Other frame designs are possible than the one illustrated and disclosed herein such as adding further cross members for more lateral support. Whatever the design, however, and in accordance with the method of manufacture described, the cross members preferably are welded to the longitudinal rails in the outlined sequential order to ensure a bow in each said rail of a uniform curvature along the underside of the frame.

Having illustrated and described the principles of the invention in a preferred embodiment, it should be apparent to those skilled in the art that the invention can be modified in arrangement and detail without departing from such principles. I claim all modifications coming within the spirit and scope of the following claims.

Claims

1. A frame for a mechanic's creeper comprising:

a pair of longitudinal rails, said rails being upwardly arched from end-to-end; and

a plurality of cross members fastened to said longitudinal rails and extending between said rails for orienting the rails opposite each other in similar bowed relation.

2. A frame according to claim 1 wherein said rails and cross members are formed of tubular steel, and said cross members are welded to the bowed longitudinal rails.

3. A frame according to claim 2 wherein a cross member is attached to each end of said rails and interior cross members are attached at uniformly spaced intermediate locations.

4. A method of forming a frame for a mechanic's creeper comprising the steps of:

providing a pair of longitudinal rectangular tubular metal rails, each rail having an underside;

heating the underside of each rail for a limited duration to cause the rail to expand on the underside as it is heated and thereafter permitting each rail to cool whereby said underside will contract to a length less than its original length, causing said rail to bow;

providing a plurality of cross members; and

fastening the cross members to said longitudinal rails to form the frame.

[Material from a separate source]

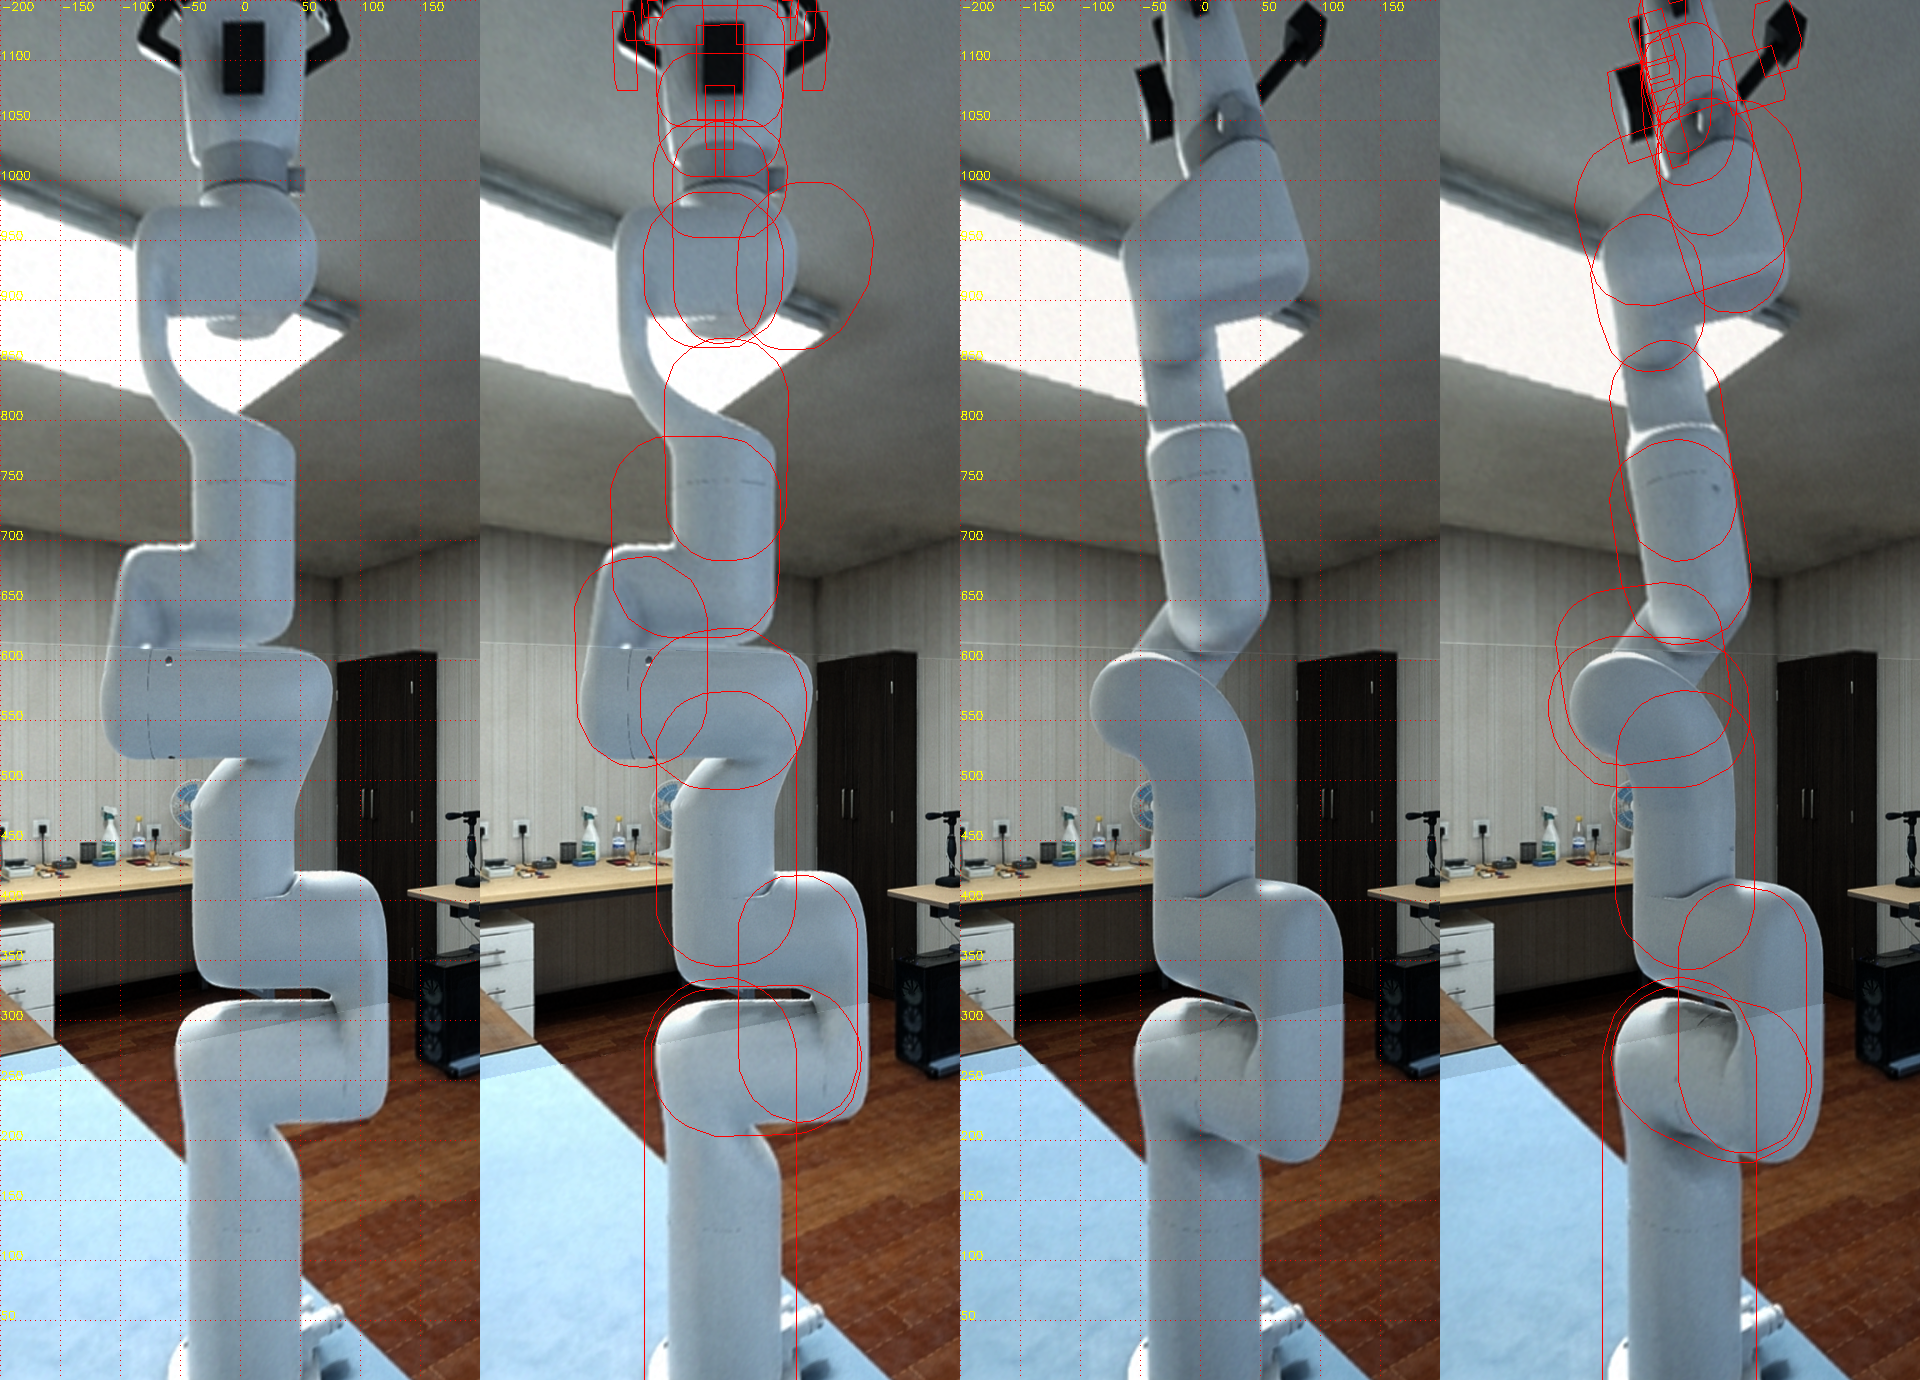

5. A method of forming a frame for a mechanic's creeper comprising the steps of:

providing a pair of rectangular tubular longitudinal metal rails having first and second ends and a plurality of tubular metal cross members;

placing the rails in opposed parallel relation;

placing a first cross member across a surface of the first ends of said rails;

welding the first cross member to the surface of one rail and then the other; and

placing the remaining cross members across said surface of said rails and welding the remaining cross members to the surface of one rail and then the other in consecutive order along the rails to the second ends of said rails,

whereby the heat of said welding causes said surface of each rail to lengthen as it is heated and then to contract as it cools to a length less than its original length, thereby to form a bow.

6. A method of forming a frame for a mechanic's creeper comprising the steps of:

providing a pair of rectangular tubular longitudinal metal rails having first and second ends and a plurality of tubular metal cross members;

placing the rails in opposed parallel relation and fixing their position so as to immobilize each;

placing the cross members across a surface of said rails with the ends of said members overlapping said rails and with said members spaced uniformly apart and with a cross member adjacent each end of said rails; and

welding said cross members to said surface of said rails,

whereby the heat of said welding causes said surface of each rail to lengthen as it is heateo and then to contract as it cools to a length less than its original length, so that said rails upon release of said immobilization assume a lengthwise bow, with the concave side towards said cross members, inverting said rails and cross members so that said rails arch upwardly.

7. A method according to claim 6 wherein the steps of welding the cross members include the following sequential steps:

welding a first cross member to the first end of one rail;

welding the first cross member to the corresponding first end of the other rail; and

sequentially welding the remaining cross members to one rail and then the other in consecutive order along the rails to the second end of said rails to form a bowed frame of uniform curvature.

8. A method according to claim 7 wherein each welding of a cross member to one rail is substantially the same time interval apart.